D’altra parte, l’enorme quantità di informazioni (anche false o fuorvianti) rese accessibili a milioni di persone va molto al di là delle capacità della loro verifica e metabolizzazione, contribuendo paradossalmente ad una massiva ed in alcuni casi pericolosa disinformazione, anche sanitaria.

I mercati online consentono transazioni istantanee, al di fuori di ogni controllo; il mercato farmaceutico virtuale è una delle principali fonti di distribuzione di farmaci falsi o contraffatti. Al tempo stesso la rete favorisce interazioni che sono all’origine della diffusione di nuove patologie (cyber-bullismo, ludopatie, disturbi del comportamento, etc.).

Come raccogliere dunque la sfida della salute globale?

Le crisi sono occasioni di ripensamento e crescita.

Forse l’epidemia di Covid-19 può offrire all’umanità e a ciascuna/o di noi un’opportunità.

Non solo siamo chiamate/i a prestare un’attenzione particolare al comune destino planetario dell’umanità, e quindi a ricostruire la necessaria solidarietà internazionale – ma anche intergenerazionale – per farvi fronte; diviene indispensabile piuttosto intraprendere individualmente e collettivamente una trasformazione profonda.

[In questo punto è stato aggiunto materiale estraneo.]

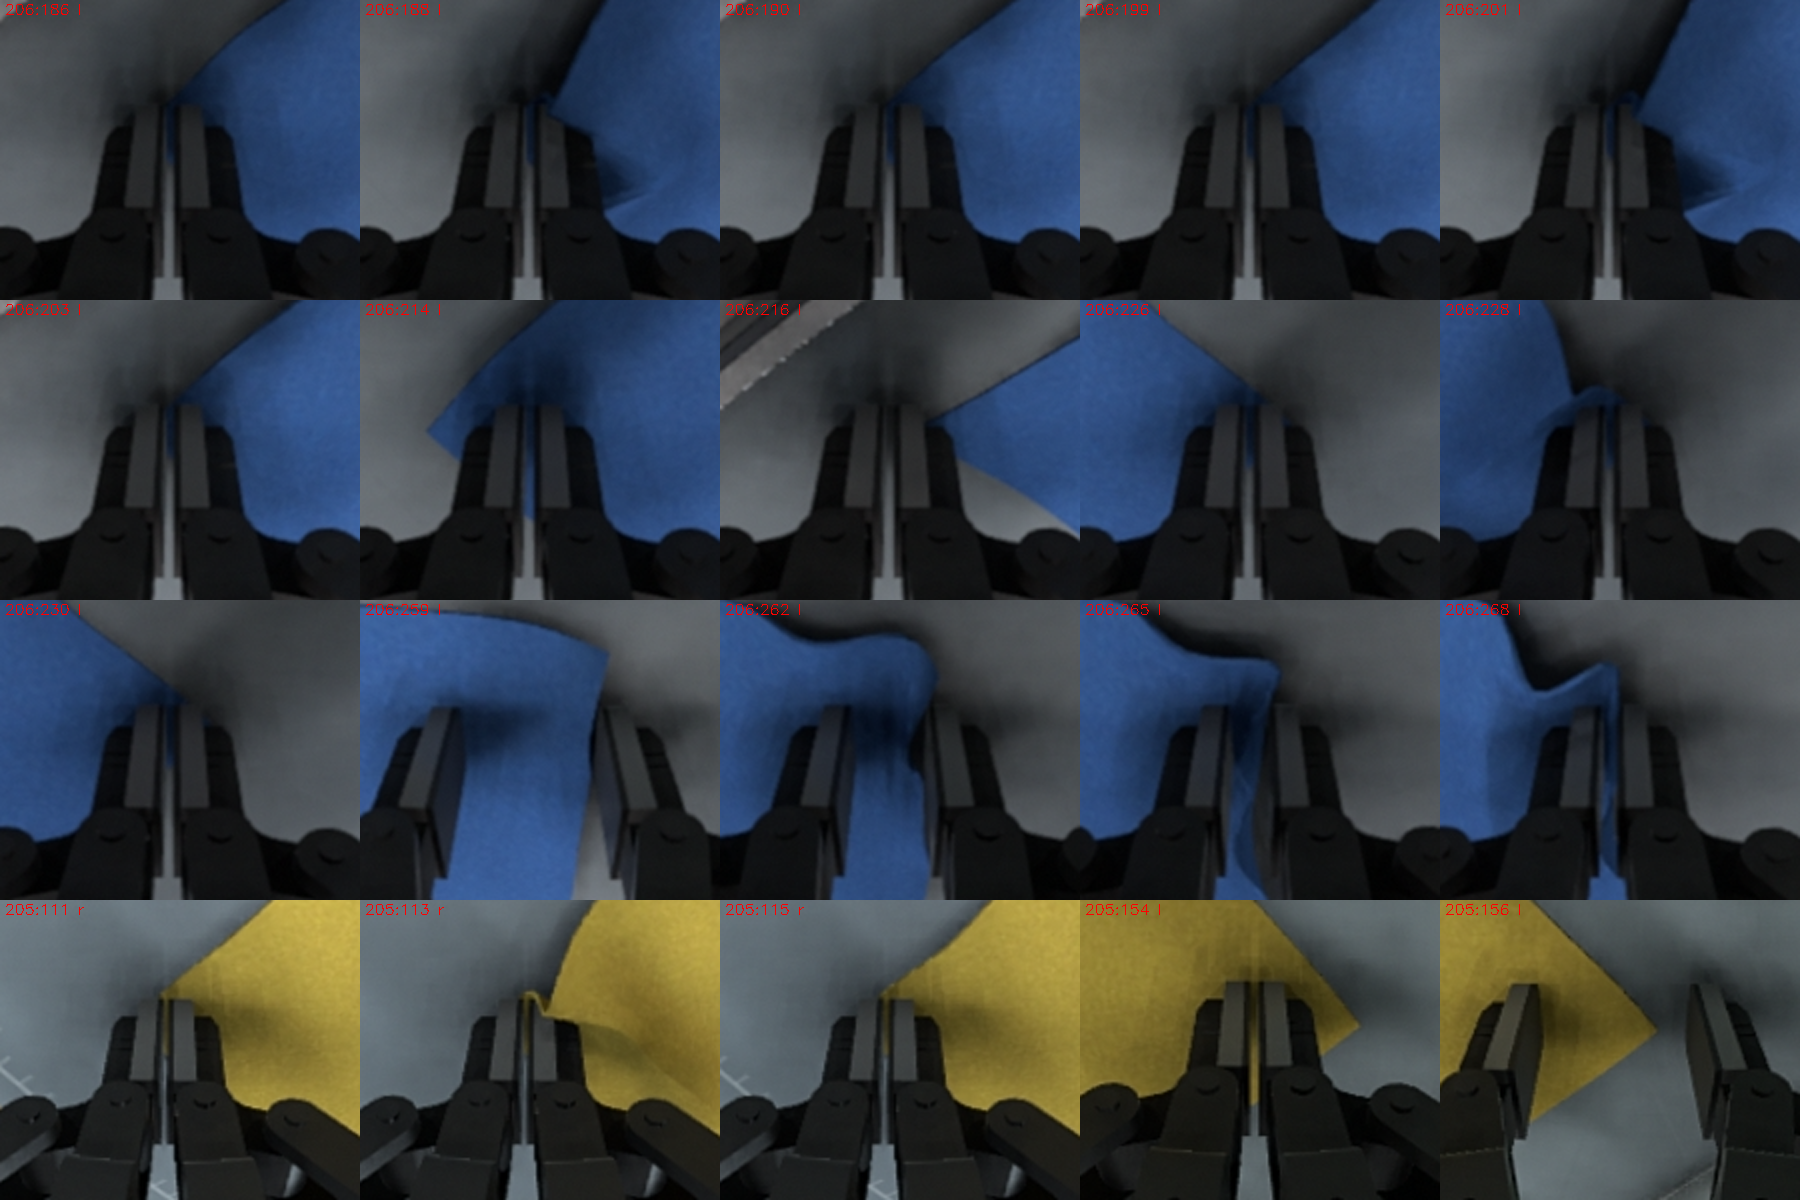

È un invito a ripensare i nostri consumi, i nostri comportamenti alimentari, lo stile di vita e le nostre relazioni sociali, l’uso del tempo e del territorio che ci ospita.

Si tratta di rigenerare il modo in cui si affronta il tema della salute in una prospettiva valoriale più consona alla costruzione di una società umana sana, conviviale, in armonia con la Natura e fondata su fondamentali e inalienabili diritti umani.

Autore

Dottor Eduardo Missoni

Laureatosi in Medicina e Chirurgia presso l’Università di Roma “La Sapienza”, si è più tardi specializzato in Medicina Tropicale, ottenendo anche un Master of Science presso la London School of Hygiene and Tropical Medicine.

Ha operato a lungo nei Paesi in via di sviluppo prima come volontario civile (Nicaragua), dedicandosi all’assistenza medica, alla promozione sociale delle comunità contadine ed alla gestione della sanità pubblica. Successivamente, come funzionario dell’UNICEF (Messico), lavorando per la sanità di base, l’infanzia e la promozione della donna. Dal 2001 insegna “Politiche Globali per la Salute” all’Università Bicocca (Milano), e negli anni 2009-2010 è stato Visiting Professor per “Etica e Organizzazioni Internazionali” allo IOMBA dell’Université de Genève (Ginevra).

Membro del comitato scientifico di ISDE, Associazione Medici per l’Ambiente.